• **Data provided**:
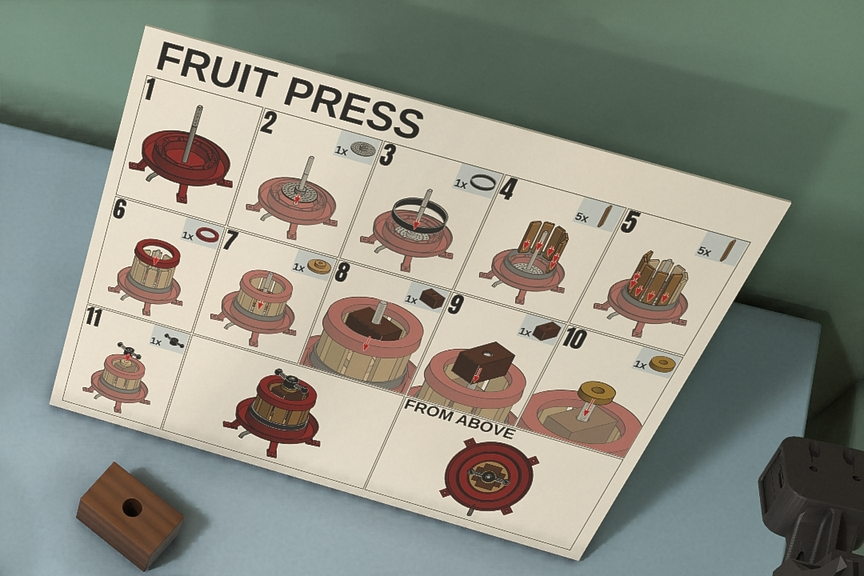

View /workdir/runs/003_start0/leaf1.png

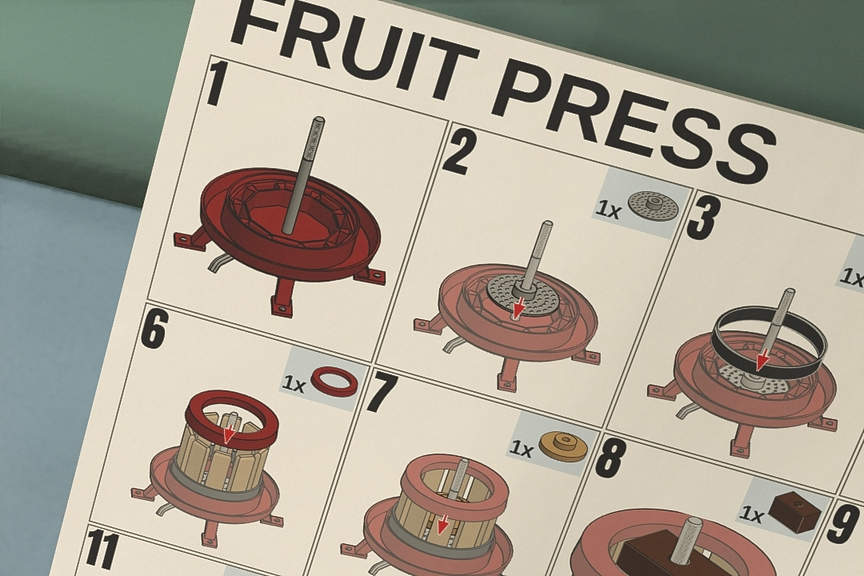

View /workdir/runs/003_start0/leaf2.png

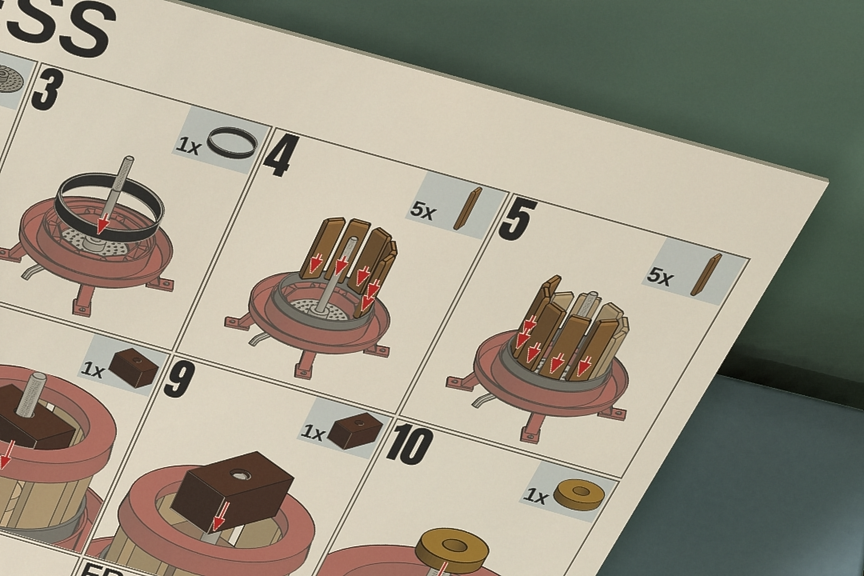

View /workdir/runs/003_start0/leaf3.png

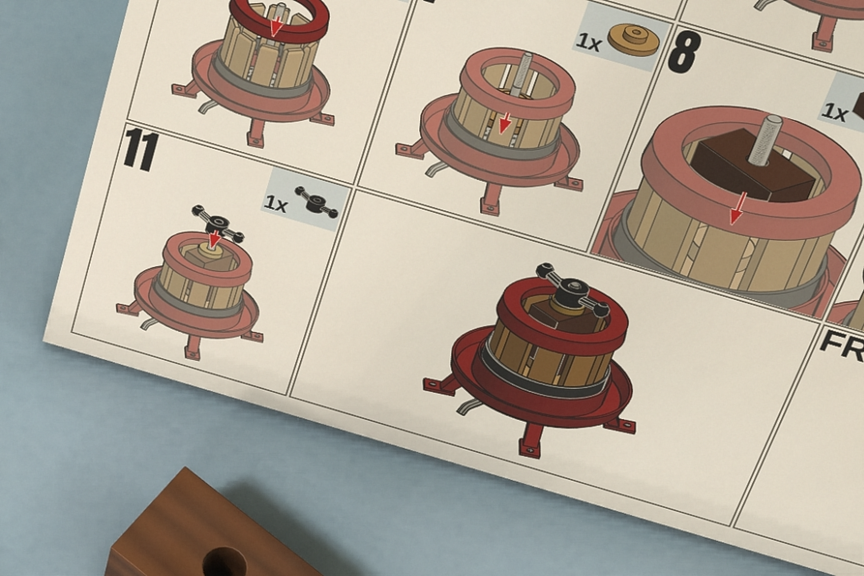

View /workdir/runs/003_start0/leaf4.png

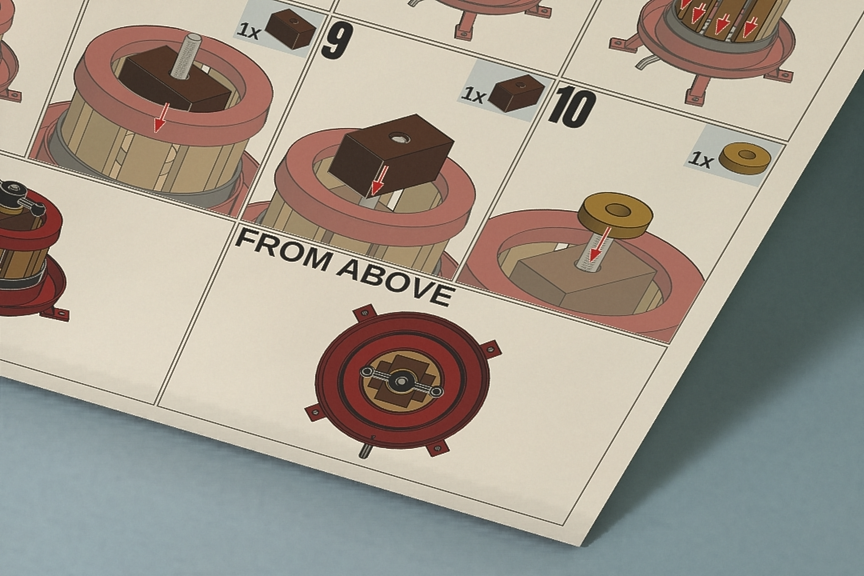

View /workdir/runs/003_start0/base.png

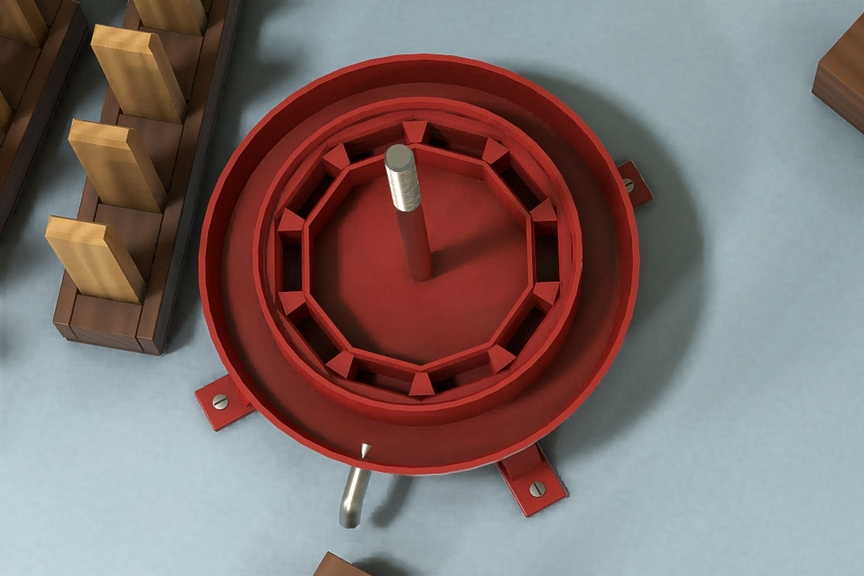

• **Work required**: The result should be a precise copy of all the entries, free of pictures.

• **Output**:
View /workdir/runs/003_start0/leaf1.png


View /workdir/runs/003_start0/leaf2.png


View /workdir/runs/003_start0/leaf3.png


View /workdir/runs/003_start0/leaf4.png


View /workdir/runs/003_start0/base.png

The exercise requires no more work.